Furthermore, total investment income was down 31,9% due to the interest rate environment and fair value losses, with gross insurance liabilities increasing by 27,2%. In 2020, the market share of the 10 largest insurers by GWP amounted to 73,8%.

“While we expected worse for the non-life insurance industry and although it survived what could be considered a one-in-100 year event with insurers and reinsurers protecting their customers, there are some very real considerations for this sector into the year to come,” says Danckwerts.

“The combination of a hardening insurance market, ‘lower for longer’ interest rates and larger than forecasted losses would make insurance cover more expensive for long-term risks in third-party liability and other lines. This will have a knock-on effect on policyholders as insurers seek higher premiums to recover this cost.

“We can expect that insurers will continue prioritising digital transformation for customers and intermediaries where leading players are already moving decisively on their direct digital-sales channels while also boosting agent productivity through better digital tooling and customer self-service,” says Danckwerts.

As we move forward, a few key themes have emerged with insurers focusing on key learnings in terms of planning and dealing with channel overloads, optimising digital advancements to keep pace with emerging risks, stronger scenario planning and stress testing and social responsibility – making sure they are listening to their policyholders to mitigate any brand fallout.

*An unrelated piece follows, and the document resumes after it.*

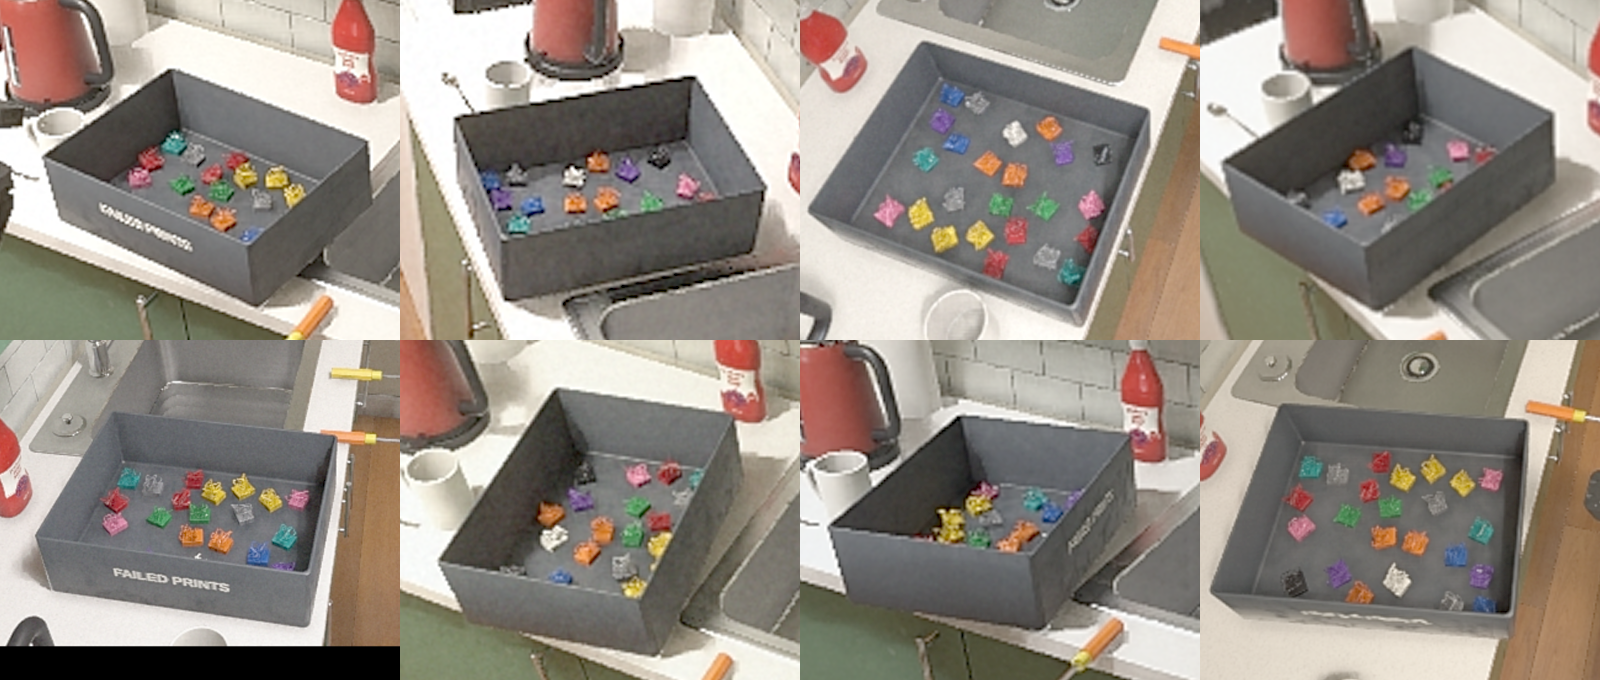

“A key theme has emerged overall; with the fast pace of change in the inter-connected world we live in today we can place less reliance on past data to predict future outcomes. It is time to put a spotlight on the events that we call “one-in-200-year events” with a vision of what the future might look like and how this might differ from our limited understanding of historic events,” states Danckwerts.

“For the greater good of our communities, insurers need to remain vigilant and keep on improving their modelling of extreme events. Management and boards need to keep challenging themselves in this respect and ensure that risk and reward are well balanced. So, are we out of the woods? Nearly – there is still some ground to cover, and it is good to see that insurers are adapting faster and becoming more agile.”